More recently, on March 10, 2009, I sent an e-mail to Interim City Manager Alison Zelms asking the following question (after an introductory comment): “…would I be close if I guesstimated that the City was paying somewhere between $1.0 million and $1.5 million out of the Wastewater Enterprise Fund to augment revenues in order to make debt service on all outstanding bond issues combined?”
Alison’s e-mailed answer dated March 11, 2009 stated: “Rick, You are correct, it was planned to pay about $1 to $1.5 million from reserves – about $1.3. That is, of course, dependent on whether all the projects in the 5 year outlook end up coming in at current costs, on time, etc…”
This admission by Alison Zelms comports with the admission sent to Terry Nash by Eric Levitt on January 16, 2008. Both Alison Zelms’ e-mail and Eric Levitt’s e-mail, when read together in light of Eric Levitt’s comments to Council on July 24, 2007, and in light of the accounting reconciliation of the City’s Books by Terry Nash and the City Auditor’s letter of “significant [accounting] deficiencies,” make it unequivocally clear that the City has not been able to make debt service on the Series 2007 bond issue since day one and knew it wouldn’t be able to do so before voting to obligate itself to an unnecessary debt.
Again, I reiterate, the members of the October 23, 2007 Council meeting who voted in favor of the Authorization Resolution for the Series 2007 bond issue either knew, or should have known, of their dangerous folly!

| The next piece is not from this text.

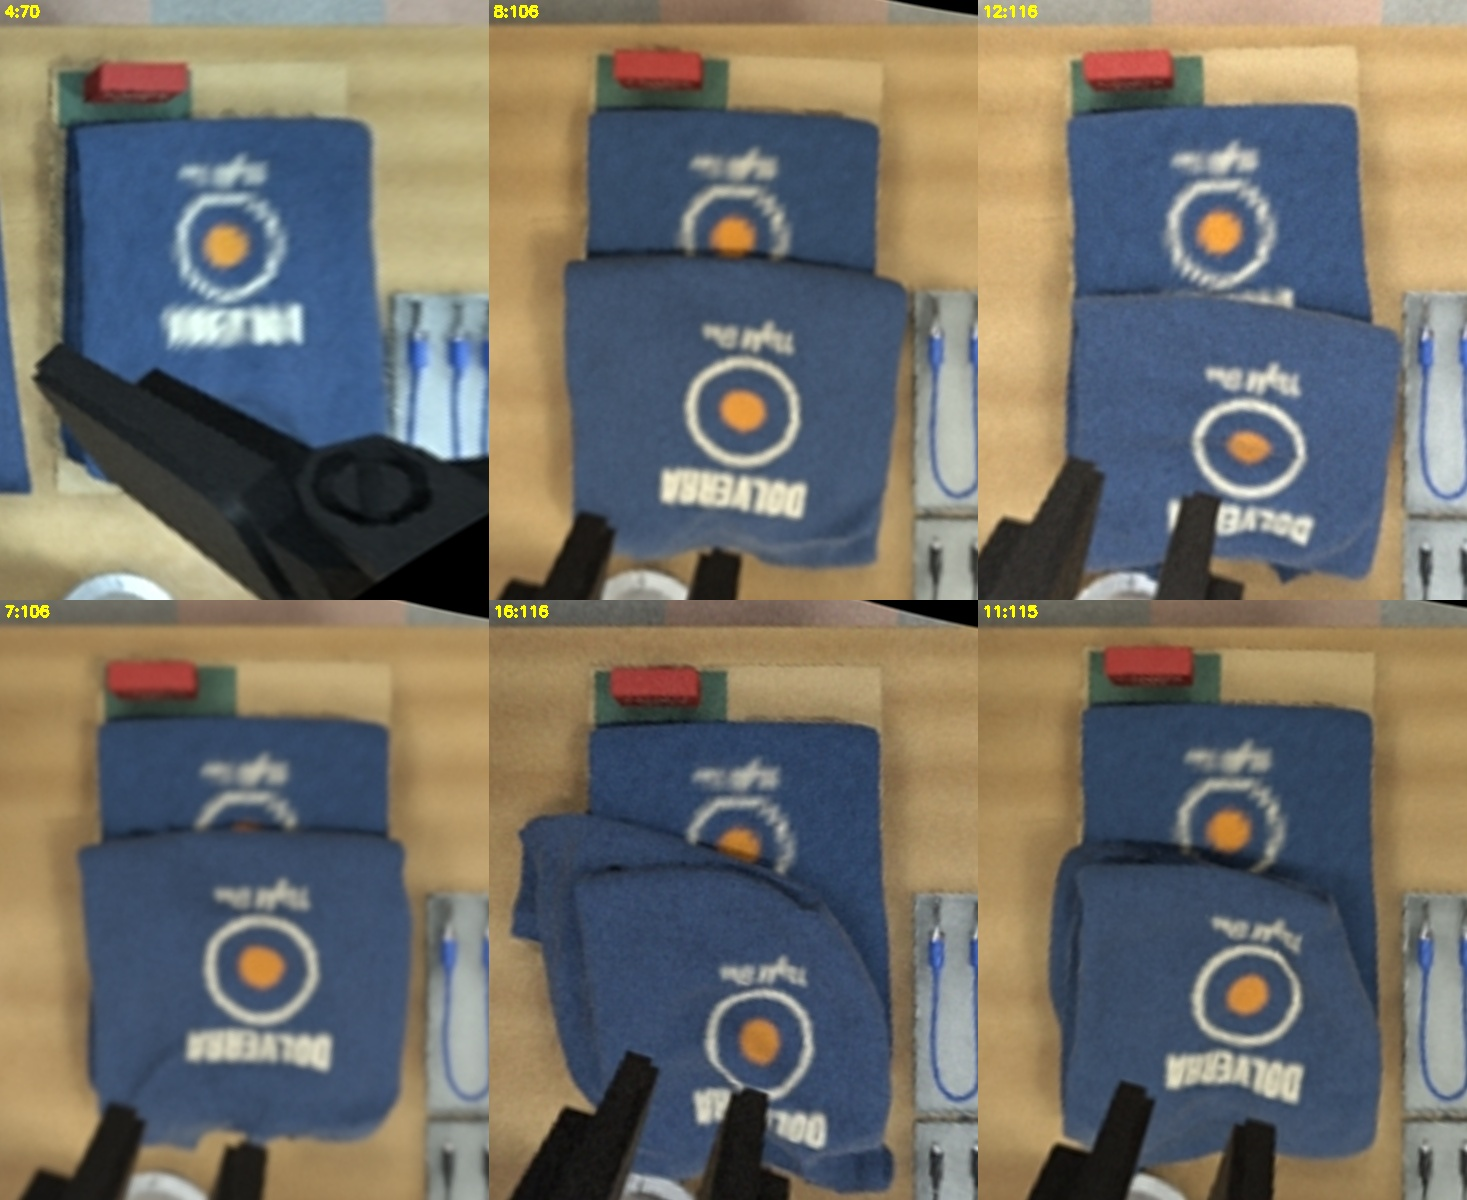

If the latter is the case, those who voted for the Authorization Resolution were likely derelict in their duties to the citizen’s of Sedona. If the former was the case, then we need a formal investigation of the affirmative voting member’s reasons! The latter statement begs another question, made in light of the fact that Eric Levitt testified to the City Council at the October 23, 2007 Council meeting, just before councilor Scagnelli made the motion to approve the Series 2007 bond issue Authorization Resolution, that: “City Management Staff has structured a financing that will be able to complete the Chapel sewer without adversely impacting the reserves.” Since this statement was patently false, why was it made?
This statement by Eric Levitt is diametrically opposed to what he said on July 24, 2007, and contradicts what he admitted to Terry Nash that he had to do to make debt service just seven weeks after the bond issue was funded, and contradicts what Alison Zelms has admitted is still going on to this day. Who pressured Eric Levitt into making that public statement? Its significance is that he, and the Council members who voted for the Series 2007 bond obligation, should have known at the time, that the City could NOT make debt service without impacting the reserves. Now, our revenues are tumbling catastrophically and our capital reserves are being decimated. God forbid anyone who voted us into this debacle should ever become Mayor of Sedona!
To date, Sedona still has NOT been able to make a single monthly interest (only) payment, much less make any principal reductions, on its last bond issue without dipping into the Wastewater Enterprise Fund which is now seriously deficient…just when huge rehabilitation of the City’s plant is desperately needed. Wait until you see the report being prepared by Carollo Engineers on the costs to upgrade our dilapidated wasterwater treatment plant. Strangely enough, this delivery of this report to the City has been delayed until just AFTER the election. How convenient.